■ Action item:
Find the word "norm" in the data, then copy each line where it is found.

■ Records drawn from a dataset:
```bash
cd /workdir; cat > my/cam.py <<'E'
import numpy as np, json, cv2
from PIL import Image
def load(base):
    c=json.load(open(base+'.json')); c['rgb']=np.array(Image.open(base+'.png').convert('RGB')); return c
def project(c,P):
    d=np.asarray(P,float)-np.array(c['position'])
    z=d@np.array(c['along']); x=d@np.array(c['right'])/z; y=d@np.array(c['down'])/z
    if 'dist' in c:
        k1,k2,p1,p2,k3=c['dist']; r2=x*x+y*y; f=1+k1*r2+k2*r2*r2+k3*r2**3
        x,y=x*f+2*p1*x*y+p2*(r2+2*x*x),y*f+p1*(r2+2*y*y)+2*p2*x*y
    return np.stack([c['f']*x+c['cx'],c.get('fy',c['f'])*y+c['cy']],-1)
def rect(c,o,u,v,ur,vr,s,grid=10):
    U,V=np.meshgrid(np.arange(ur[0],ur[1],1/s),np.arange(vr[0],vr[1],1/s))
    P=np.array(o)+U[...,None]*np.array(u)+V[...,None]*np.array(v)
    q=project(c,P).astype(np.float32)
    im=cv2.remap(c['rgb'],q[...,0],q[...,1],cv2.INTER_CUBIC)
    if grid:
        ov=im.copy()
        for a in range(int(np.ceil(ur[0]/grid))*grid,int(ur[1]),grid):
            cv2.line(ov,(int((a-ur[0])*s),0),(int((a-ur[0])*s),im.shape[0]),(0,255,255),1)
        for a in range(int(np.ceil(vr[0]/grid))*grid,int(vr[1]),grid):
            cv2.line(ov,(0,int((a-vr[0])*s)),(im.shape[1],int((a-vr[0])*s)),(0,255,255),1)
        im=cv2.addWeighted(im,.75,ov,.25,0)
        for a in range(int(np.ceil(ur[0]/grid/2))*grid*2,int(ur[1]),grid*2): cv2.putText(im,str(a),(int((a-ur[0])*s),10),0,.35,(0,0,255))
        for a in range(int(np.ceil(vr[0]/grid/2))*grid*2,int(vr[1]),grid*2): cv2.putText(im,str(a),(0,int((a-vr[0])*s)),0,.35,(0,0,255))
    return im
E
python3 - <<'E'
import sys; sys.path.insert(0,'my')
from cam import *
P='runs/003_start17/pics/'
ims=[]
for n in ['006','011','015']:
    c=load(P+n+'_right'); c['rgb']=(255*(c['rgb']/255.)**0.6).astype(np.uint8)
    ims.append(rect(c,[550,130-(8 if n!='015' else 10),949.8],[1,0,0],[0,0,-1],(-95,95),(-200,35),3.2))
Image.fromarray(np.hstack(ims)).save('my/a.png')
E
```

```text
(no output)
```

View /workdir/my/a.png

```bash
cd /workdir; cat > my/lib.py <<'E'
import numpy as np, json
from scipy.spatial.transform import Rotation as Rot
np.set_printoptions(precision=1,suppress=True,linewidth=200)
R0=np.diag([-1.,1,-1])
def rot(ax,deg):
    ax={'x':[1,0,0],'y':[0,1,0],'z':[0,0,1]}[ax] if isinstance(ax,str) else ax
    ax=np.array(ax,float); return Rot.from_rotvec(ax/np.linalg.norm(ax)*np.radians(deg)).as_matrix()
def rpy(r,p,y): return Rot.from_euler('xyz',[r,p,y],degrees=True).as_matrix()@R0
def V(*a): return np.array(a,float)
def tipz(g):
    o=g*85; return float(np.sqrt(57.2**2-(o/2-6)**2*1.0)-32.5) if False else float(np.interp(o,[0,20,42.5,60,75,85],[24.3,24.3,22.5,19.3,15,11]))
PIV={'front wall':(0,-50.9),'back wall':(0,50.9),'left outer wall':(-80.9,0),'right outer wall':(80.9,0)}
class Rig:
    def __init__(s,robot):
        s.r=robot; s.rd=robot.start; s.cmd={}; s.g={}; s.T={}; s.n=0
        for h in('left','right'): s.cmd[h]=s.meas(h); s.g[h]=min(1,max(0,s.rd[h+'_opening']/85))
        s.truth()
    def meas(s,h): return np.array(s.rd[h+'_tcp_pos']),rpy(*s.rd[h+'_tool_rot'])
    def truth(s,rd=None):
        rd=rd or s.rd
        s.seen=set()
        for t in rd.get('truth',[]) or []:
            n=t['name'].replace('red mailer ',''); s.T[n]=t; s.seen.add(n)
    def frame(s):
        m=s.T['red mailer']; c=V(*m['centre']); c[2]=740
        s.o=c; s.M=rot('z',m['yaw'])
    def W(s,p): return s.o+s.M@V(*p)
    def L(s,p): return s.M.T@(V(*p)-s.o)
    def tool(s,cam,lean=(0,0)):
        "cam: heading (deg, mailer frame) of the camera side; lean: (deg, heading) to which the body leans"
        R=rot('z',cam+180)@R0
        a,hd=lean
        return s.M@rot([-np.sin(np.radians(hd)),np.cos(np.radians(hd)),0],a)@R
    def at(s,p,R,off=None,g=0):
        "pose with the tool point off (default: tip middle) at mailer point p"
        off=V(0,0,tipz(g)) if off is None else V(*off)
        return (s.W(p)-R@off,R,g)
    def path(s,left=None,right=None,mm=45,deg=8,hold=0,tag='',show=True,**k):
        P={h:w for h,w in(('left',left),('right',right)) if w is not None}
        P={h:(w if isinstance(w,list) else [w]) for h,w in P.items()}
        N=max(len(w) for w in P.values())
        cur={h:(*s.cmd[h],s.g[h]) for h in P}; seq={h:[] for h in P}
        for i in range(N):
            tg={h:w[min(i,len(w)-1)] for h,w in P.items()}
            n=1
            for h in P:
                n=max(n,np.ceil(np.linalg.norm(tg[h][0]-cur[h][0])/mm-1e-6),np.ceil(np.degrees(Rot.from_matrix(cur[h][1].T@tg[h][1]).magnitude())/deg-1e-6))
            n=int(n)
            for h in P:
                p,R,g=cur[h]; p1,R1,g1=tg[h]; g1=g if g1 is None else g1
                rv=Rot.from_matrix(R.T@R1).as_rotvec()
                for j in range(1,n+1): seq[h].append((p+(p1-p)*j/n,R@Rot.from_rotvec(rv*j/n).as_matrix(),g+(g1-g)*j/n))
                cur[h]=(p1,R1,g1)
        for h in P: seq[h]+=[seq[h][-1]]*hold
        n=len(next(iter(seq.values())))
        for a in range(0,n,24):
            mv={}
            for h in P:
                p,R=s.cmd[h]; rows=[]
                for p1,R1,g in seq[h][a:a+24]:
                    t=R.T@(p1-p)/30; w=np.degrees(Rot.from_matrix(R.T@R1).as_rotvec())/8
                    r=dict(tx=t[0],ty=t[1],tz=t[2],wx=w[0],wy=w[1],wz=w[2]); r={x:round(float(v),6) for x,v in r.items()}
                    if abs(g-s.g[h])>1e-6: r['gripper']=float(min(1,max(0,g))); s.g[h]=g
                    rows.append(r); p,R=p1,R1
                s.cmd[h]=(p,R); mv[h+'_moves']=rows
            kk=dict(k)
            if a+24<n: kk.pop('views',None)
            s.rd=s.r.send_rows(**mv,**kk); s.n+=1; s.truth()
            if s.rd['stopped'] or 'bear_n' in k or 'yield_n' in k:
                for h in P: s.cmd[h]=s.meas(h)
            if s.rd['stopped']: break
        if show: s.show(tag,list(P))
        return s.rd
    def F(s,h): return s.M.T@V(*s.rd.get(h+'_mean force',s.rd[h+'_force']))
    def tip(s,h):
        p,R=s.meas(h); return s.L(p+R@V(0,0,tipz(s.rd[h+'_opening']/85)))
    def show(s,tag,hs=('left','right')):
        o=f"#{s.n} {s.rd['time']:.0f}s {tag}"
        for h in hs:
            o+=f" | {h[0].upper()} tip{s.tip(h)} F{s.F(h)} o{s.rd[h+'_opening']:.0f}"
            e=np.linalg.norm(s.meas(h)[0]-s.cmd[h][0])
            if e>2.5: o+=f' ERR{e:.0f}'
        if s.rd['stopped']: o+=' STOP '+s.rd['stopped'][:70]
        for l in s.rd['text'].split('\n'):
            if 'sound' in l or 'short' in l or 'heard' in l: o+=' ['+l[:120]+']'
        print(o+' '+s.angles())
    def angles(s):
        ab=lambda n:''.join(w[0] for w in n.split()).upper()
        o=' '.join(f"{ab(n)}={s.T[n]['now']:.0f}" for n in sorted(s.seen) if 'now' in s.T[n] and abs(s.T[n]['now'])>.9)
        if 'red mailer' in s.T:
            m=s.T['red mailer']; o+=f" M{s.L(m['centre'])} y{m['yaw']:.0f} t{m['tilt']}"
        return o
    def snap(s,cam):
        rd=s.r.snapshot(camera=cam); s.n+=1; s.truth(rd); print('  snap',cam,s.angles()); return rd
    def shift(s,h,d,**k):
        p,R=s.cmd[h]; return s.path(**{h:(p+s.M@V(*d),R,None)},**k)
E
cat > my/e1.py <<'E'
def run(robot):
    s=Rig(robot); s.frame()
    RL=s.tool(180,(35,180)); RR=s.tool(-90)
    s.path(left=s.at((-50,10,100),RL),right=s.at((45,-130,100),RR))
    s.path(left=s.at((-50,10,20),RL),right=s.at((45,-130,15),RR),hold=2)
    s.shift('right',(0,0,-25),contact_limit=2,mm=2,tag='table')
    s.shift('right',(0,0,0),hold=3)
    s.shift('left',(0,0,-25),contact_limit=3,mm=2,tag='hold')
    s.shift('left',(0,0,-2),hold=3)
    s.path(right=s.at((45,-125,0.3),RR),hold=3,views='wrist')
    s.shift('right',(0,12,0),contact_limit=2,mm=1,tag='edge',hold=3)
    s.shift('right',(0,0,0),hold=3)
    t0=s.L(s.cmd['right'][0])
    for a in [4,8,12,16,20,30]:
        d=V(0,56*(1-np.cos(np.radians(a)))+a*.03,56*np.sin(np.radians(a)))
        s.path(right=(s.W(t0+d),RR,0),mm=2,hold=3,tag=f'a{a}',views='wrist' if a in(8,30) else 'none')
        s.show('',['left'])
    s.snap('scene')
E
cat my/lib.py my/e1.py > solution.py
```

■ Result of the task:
    ax=np.array(ax,float); return Rot.from_rotvec(ax/np.linalg.norm(ax)*np.radians(deg)).as_matrix()
                n=max(n,np.ceil(np.linalg.norm(tg[h][0]-cur[h][0])/mm-1e-6),np.ceil(np.degrees(Rot.from_matrix(cur[h][1].T@tg[h][1]).magnitude())/deg-1e-6))
            e=np.linalg.norm(s.meas(h)[0]-s.cmd[h][0])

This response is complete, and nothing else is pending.